Exchange-traded fund investors may soon be able to participate in Wall Street’s latest craze: initial public offerings with a twist.
The Defiance NextGen SPAC IPO ETF will primarily track shares of companies that listed on exchanges by merging with special purpose acquisition companies, rather than those that held a traditional IPO, according to a filing Friday with the U.S. Securities and Exchange Commission. The ETF will be passively managed and trade under the ticker SPAK.
It’s the first plan submitted for such a fund as SPACs boom in popularity. More than $21 billion has been raised through 51 SPACs so far in 2020, a 145% surge from this time last year, according to Goldman Sachs Group Inc. However, worries remain that the SPAC market is large and liquid enough to support an ETF portfolio. Additionally, judging from the muted appetite for ETFs tracking newly public companies, it’s unclear that the current SPAC craze will generate sustained demand, said CFRA Research’s Todd Rosenbluth.

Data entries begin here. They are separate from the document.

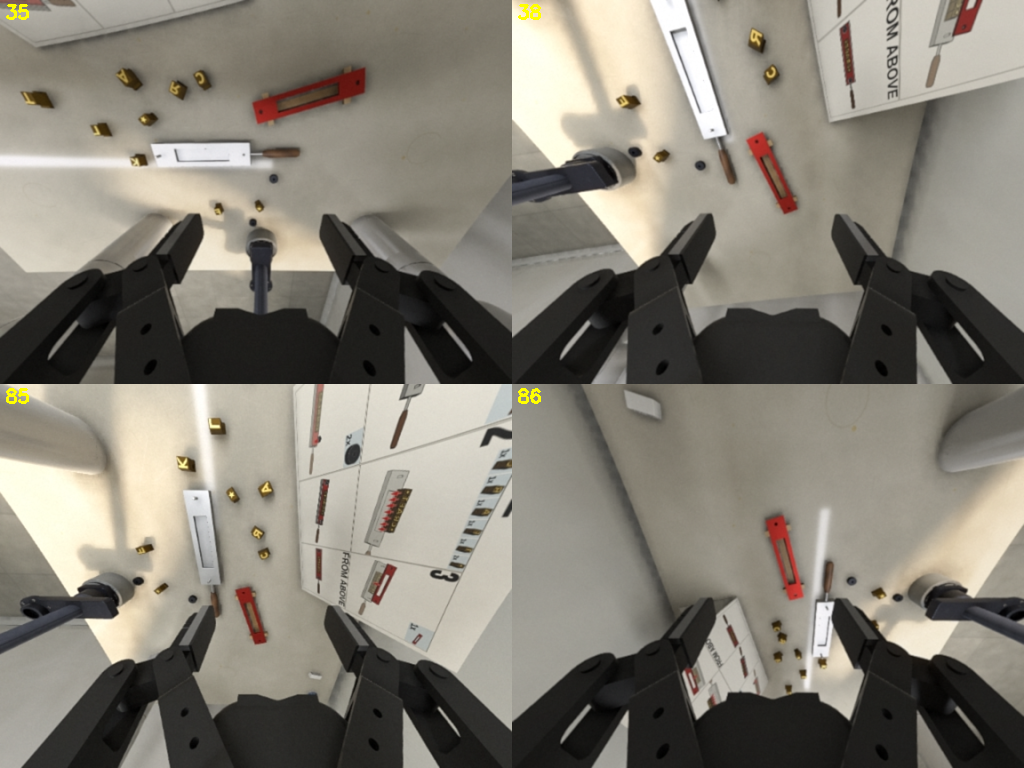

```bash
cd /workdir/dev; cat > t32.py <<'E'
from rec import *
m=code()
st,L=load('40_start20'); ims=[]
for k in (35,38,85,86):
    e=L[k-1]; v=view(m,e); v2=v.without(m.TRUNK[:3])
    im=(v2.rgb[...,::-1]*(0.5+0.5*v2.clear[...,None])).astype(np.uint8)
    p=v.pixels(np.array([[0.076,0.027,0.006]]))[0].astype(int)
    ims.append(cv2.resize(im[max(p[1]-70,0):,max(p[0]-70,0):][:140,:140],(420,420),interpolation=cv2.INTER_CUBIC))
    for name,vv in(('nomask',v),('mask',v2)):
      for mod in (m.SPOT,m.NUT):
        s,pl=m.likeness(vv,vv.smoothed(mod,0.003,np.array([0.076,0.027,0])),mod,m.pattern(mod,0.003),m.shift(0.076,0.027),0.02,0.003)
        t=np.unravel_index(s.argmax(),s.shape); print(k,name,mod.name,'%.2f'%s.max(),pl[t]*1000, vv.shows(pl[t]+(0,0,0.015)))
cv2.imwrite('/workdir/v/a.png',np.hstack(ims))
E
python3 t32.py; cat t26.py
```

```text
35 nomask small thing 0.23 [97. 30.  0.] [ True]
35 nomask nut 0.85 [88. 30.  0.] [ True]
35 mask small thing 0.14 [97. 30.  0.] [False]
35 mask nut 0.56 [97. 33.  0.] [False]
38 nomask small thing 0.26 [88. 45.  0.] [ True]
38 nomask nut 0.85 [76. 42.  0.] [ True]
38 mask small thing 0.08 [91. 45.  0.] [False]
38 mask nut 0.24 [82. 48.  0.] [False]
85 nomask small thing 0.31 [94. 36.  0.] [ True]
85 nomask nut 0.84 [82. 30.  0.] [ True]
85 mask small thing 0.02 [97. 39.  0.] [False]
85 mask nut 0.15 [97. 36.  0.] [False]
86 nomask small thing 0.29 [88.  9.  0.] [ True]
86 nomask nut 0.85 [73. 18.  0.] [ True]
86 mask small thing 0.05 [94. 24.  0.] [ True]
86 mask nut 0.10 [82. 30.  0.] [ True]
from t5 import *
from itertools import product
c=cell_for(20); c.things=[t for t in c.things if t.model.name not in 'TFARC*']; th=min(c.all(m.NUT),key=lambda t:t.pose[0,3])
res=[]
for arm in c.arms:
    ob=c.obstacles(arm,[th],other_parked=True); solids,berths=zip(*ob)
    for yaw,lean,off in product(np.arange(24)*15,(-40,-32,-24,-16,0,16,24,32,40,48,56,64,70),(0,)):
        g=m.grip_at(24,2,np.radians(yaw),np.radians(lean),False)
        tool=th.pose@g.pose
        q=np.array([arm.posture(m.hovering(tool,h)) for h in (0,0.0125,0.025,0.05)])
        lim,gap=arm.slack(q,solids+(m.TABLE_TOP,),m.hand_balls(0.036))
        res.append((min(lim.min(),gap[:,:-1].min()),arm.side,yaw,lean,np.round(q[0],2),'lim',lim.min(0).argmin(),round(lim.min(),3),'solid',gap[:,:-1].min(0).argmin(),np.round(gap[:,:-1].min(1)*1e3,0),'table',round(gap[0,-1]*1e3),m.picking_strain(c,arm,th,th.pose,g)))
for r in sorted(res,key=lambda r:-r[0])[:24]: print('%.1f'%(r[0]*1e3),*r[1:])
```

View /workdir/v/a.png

“Investors are big fans of investing in and talking about IPOs, but the IPO ETFs don’t get the same love,” said Rosenbluth, head of ETF and mutual fund research. “I also wonder if there are going to be enough SPAC IPOs to provide the necessary diversification for a new ETF. But asset managers are eager to skate to where the puck is possibly going, even if demand is not clear.”

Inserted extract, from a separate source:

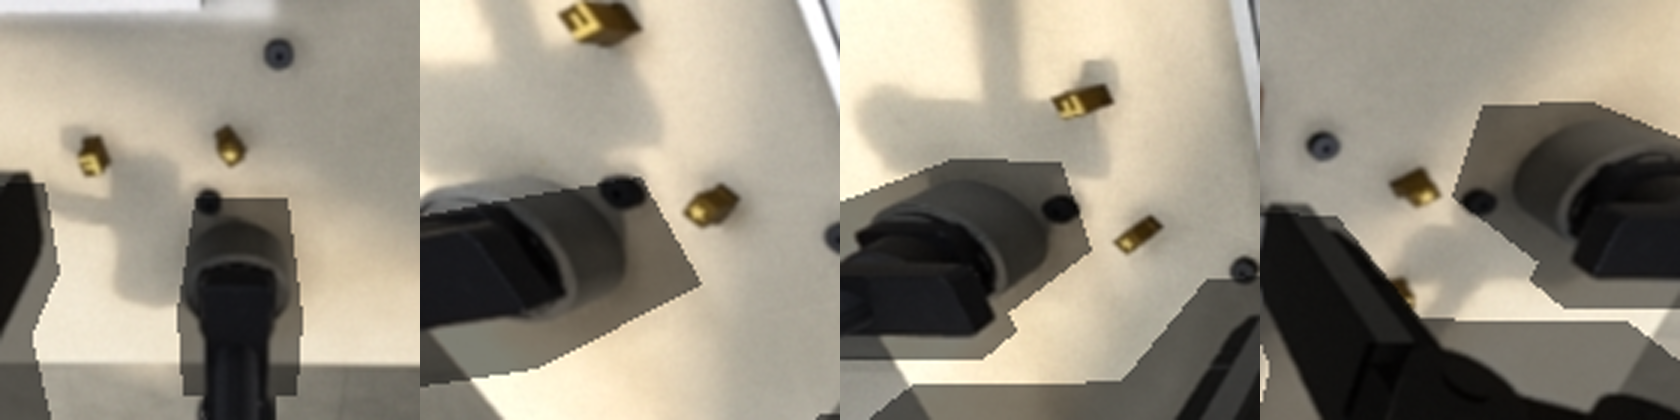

The $89 million Renaissance IPO ETF, ticker IPO, has absorbed just $31 million worth of inflows in 2020 despite trouncing the S&P 500 with 46% year-to-date returns. At least 80% of SPAK’s assets will be invested in SPAC-derived IPO offerings from the prior 18 months, though that policy can change without shareholder approval with 60 days’ notice, according to the filing.
SPACs are “blank-check” companies that raise money with the intent of acquiring or merging with a private company with a two-year deadline before capital is returned to investors. Success from recent SPACs such as Virgin Galactic Holdings Inc. and DraftKings Inc. have stoked the frenzy -- Virgin has gained over 116% since listing last October, while DraftKings has soared nearly 82% since its April debut.
The suddenness of the SPAC boom means that not many ETFs hold them. A total of 46 ETFs own shares of Virgin Galatic, while 11 ETFs have DraftKings in their holdings. Just one fund -- the Fidelity NASDAQ Composite Index Tracking Stock ETF -- has exposure to high-flying Nikola, according to data compiled by Bloomberg.